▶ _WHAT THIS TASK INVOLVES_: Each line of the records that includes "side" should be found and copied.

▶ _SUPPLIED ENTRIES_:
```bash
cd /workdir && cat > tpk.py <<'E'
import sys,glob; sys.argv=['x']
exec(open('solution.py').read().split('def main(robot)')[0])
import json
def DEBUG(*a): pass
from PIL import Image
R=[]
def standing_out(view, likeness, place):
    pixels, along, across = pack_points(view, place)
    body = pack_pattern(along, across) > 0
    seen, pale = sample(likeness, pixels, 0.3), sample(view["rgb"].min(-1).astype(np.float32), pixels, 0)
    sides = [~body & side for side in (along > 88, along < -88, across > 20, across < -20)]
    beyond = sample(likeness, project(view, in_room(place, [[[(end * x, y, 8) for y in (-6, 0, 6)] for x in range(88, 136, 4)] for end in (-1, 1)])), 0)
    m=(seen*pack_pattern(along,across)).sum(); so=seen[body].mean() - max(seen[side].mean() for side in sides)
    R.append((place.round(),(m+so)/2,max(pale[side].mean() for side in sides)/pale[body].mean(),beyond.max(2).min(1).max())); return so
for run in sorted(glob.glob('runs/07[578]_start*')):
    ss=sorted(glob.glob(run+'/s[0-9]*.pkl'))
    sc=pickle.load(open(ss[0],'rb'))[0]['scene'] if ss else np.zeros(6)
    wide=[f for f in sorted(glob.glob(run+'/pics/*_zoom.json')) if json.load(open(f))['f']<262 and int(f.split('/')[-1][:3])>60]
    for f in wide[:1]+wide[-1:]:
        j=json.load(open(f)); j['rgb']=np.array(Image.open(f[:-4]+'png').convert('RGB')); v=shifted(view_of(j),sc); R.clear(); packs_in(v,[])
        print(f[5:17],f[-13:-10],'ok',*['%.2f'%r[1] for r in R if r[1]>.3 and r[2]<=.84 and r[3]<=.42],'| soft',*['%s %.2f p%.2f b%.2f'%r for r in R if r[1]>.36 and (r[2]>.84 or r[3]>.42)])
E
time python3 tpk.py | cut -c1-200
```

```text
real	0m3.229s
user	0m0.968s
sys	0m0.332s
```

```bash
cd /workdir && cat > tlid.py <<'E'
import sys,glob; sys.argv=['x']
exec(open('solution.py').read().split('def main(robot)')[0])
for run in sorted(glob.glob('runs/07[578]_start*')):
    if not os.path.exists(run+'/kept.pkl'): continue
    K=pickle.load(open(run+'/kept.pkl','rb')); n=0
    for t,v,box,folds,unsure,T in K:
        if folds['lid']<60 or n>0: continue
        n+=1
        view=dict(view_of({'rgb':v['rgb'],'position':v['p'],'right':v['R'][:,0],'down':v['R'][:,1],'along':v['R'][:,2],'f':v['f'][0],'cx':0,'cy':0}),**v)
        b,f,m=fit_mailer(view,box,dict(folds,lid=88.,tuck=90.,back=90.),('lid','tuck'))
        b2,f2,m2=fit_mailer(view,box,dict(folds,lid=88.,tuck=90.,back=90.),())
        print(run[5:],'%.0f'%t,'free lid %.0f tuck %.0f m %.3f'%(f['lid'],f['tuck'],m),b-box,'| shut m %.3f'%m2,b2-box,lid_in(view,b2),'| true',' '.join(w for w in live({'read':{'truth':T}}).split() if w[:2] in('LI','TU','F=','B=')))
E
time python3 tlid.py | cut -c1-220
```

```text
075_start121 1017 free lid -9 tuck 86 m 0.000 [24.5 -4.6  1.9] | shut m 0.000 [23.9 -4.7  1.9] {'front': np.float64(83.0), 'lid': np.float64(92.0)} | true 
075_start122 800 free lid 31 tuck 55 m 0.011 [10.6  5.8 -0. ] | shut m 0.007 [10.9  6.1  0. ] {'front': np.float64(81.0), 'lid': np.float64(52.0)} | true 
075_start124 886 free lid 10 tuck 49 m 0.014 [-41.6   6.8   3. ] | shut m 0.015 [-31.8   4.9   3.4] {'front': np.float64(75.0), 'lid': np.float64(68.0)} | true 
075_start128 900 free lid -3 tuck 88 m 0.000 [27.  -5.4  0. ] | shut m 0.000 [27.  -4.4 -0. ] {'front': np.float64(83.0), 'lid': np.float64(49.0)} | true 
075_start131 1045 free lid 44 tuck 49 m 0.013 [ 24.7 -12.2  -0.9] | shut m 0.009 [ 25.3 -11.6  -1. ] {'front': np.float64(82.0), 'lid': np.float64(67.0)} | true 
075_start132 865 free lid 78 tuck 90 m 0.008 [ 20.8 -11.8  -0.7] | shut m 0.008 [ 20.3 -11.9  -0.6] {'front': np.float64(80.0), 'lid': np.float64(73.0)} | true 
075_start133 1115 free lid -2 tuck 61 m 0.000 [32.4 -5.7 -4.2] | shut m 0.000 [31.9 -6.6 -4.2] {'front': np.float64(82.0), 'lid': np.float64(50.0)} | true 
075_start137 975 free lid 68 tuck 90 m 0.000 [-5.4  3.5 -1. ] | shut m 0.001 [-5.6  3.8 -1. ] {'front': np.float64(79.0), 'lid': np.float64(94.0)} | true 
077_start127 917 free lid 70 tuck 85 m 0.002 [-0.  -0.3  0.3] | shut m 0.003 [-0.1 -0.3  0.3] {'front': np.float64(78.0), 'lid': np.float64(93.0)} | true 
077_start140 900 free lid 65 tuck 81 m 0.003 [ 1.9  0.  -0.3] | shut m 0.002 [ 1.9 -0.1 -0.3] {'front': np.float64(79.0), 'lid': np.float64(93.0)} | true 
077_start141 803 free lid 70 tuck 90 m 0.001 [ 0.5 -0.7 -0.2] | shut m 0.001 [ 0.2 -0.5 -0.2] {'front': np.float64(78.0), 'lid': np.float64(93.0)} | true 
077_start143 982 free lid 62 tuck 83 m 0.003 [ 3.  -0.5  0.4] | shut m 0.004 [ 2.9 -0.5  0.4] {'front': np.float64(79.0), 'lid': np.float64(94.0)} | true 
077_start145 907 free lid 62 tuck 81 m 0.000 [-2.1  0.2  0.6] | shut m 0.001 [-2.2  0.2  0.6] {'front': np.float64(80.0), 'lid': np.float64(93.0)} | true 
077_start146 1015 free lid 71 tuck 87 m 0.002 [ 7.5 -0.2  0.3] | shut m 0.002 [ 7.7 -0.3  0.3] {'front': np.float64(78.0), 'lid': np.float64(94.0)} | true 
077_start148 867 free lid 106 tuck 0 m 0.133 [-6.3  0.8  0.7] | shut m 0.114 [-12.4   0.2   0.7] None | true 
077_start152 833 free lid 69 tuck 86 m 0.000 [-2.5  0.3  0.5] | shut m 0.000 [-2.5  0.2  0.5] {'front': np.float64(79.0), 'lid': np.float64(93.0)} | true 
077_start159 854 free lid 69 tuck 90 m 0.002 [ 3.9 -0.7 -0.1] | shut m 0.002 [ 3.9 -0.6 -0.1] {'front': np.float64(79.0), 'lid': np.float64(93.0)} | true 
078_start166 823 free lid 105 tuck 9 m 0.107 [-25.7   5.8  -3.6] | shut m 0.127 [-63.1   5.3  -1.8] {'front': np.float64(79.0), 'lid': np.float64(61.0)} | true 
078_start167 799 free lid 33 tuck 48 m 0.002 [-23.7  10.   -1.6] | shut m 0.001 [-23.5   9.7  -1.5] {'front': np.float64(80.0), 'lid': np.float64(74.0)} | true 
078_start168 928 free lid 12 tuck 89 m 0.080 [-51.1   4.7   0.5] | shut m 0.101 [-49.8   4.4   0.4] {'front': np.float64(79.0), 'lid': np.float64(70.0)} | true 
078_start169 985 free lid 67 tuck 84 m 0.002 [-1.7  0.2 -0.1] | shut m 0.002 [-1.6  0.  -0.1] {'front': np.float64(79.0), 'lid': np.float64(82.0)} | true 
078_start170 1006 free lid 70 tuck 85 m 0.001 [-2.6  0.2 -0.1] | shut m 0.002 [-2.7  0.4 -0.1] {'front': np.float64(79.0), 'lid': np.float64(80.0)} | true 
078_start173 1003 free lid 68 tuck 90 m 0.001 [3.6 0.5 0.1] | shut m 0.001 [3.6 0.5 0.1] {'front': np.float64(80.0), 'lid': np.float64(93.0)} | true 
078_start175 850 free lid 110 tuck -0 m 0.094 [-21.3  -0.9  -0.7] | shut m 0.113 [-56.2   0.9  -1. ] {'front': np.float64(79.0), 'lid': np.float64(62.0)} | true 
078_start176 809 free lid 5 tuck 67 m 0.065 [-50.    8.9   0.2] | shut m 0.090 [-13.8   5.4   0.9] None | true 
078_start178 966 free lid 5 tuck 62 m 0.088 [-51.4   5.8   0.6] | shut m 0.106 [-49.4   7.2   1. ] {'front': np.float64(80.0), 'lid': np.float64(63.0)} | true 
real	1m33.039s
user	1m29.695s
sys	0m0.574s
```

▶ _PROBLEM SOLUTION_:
    sides = [~body & side for side in (along > 88, along < -88, across > 20, across < -20)]
    m=(seen*pack_pattern(along,across)).sum(); so=seen[body].mean() - max(seen[side].mean() for side in sides)
    R.append((place.round(),(m+so)/2,max(pale[side].mean() for side in sides)/pale[body].mean(),beyond.max(2).min(1).max())); return so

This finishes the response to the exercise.